5 Decomposition of Destructive Anomaly Classes and Field Telemetry

The uniqueness of the digital footprint generated by the simulator lies in its transition from pure textual DTO transactions to dense streams of heavy binary metadata. Under the influence of high climate pressure and extreme fatigue (\(E_{\text{fatigue}} \to 1.0\)), digital twins begin to intentionally violate mobile workstation regulations, creating three specific anomaly classes for subsequent Forensic analysis.

5.1 Audio Report Simulation and Whisper Mock Integration

When recording crop defects in remote fields, regulations require the worker to dictate a voice description of the issue. The simulator reproduces this process using a specialized media content generation circuit:

  1. Pseudo-Audio Stream Formation: The agent generates a binary array equivalent in duration and sampling rate to a real voice message in .wav or .ogg format.
  2. Text Draft Generation (Whisper Metadata): In parallel, the simulator generates a text string — a transcript that mimics real human speech while working in a field or greenhouse (incorporating specific agricultural terminology, stutters, pauses, and background wind noise). This text is packed into the HTTP request headers sent to the /api/v1/media/upload-audio endpoint.

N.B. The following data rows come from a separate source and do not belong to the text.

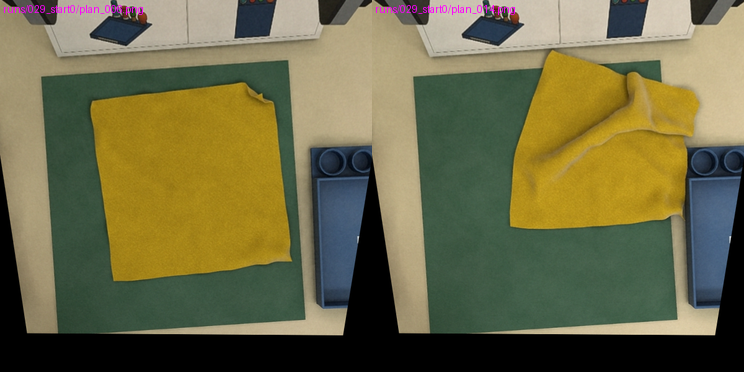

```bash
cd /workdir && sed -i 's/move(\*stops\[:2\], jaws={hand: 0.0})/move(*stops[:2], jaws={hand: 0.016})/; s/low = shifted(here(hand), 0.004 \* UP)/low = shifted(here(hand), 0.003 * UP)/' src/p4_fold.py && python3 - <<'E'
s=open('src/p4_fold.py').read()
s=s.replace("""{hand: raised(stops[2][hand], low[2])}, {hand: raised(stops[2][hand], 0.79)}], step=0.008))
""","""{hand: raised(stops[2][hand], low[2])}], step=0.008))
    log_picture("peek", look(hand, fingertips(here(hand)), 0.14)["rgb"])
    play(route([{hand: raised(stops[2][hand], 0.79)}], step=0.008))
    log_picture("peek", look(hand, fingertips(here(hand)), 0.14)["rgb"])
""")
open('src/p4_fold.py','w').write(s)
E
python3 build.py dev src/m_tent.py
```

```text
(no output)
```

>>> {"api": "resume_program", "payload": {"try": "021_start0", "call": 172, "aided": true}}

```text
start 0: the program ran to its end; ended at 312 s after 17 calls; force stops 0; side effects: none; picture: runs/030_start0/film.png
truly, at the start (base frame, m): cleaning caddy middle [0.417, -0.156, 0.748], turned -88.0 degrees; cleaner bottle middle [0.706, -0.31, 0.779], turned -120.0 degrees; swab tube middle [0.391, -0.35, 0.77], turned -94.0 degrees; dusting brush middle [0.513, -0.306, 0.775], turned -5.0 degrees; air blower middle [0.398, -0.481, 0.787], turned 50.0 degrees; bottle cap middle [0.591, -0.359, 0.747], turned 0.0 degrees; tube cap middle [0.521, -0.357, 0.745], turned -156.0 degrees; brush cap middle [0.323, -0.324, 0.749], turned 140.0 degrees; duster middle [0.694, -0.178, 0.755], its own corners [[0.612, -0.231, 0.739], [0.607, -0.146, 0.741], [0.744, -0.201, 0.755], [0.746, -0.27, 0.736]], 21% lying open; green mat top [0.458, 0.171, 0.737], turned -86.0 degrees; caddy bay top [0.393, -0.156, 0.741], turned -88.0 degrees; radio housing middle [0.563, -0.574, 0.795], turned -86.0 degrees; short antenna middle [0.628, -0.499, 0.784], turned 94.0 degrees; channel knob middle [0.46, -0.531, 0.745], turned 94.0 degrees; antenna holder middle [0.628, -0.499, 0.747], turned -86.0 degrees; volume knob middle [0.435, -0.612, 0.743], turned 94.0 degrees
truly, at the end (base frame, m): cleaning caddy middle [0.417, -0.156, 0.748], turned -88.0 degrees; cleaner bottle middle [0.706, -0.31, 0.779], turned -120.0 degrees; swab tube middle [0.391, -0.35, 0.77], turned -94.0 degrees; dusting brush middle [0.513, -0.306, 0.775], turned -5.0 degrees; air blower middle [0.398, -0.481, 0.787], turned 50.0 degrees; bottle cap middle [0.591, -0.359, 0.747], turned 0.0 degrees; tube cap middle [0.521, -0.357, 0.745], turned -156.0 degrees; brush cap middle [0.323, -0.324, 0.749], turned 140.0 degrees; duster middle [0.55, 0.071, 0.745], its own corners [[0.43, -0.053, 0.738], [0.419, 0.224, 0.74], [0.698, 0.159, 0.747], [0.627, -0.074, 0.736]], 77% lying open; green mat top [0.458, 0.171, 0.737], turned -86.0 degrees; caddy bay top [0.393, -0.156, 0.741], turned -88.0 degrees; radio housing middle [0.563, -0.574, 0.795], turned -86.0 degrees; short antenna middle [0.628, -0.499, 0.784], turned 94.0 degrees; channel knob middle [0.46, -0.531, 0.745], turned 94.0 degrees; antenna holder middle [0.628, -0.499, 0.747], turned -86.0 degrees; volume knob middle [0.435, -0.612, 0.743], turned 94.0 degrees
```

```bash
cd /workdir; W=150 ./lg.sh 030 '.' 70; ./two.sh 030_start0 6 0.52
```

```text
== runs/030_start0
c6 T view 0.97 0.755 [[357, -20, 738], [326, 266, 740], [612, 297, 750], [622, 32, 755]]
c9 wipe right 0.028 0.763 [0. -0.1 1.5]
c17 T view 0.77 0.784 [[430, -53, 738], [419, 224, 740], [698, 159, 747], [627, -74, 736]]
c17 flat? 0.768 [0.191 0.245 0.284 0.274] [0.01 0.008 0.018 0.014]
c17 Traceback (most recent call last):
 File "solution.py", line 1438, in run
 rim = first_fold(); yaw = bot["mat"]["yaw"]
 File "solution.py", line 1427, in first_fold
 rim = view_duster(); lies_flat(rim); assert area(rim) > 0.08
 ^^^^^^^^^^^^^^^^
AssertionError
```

By analyzing these outputs, external Process Mining analytical systems can correlate the heavy audio file upload timestamp, the Whisper neural network transcription metadata, and the final defect log card to uncover hidden latencies in operational incident handling.

5.2 Spatiotemporal Validation and Invalid Coordinates (Geofencing)

The Geofence Validator circuit within the simulator’s memory stores the exact polygons (boundaries) of all the enterprise’s agricultural fields and greenhouses. Every routine agent action must undergo a validation check for geographic coordinate intersections (the DTO coordinates must fall within the polygon of the assigned field).

The simulator reproduces two data falsification scenarios with high mathematical precision:

  • The “Skipped Plot” Scenario: An exhausted employee decides to skip a distant field plot. The simulator submits the inspection DTO form but generates static or looped GPS coordinates (Location Spoofing) copied from historical data logs (if the application interface permits such an action).
  • The “Off-Site Reporting” Scenario: The agent physically fails to reach the field on foot due to the intense heat but submits reports from an entirely different location. Consequently, the intervals between the fake geolocations in the API requests become unrealistically tight. On Process Mining charts, this instantly triggers anomalous transactions where the travel speed between points physically exceeds the maximum allowable 5 km/h for a walking laborer. The target backend blocks these requests with an HTTP 403 Forbidden status, which escalates the digital twin’s internal stress via the trigger_incident_shock function.

6 Conclusion

The developed modification of the Core Simulation Engine successfully demonstrates the invariance and scalability of the simulator’s core mathematical nucleus when transitioning from a consumer-centric context to an industrial B2B environment. The integration of specialized destructors (climate pressure, physical fatigue) paired with the exponential Softmax operator enabled an organic distribution of digital worker intents throughout a shift.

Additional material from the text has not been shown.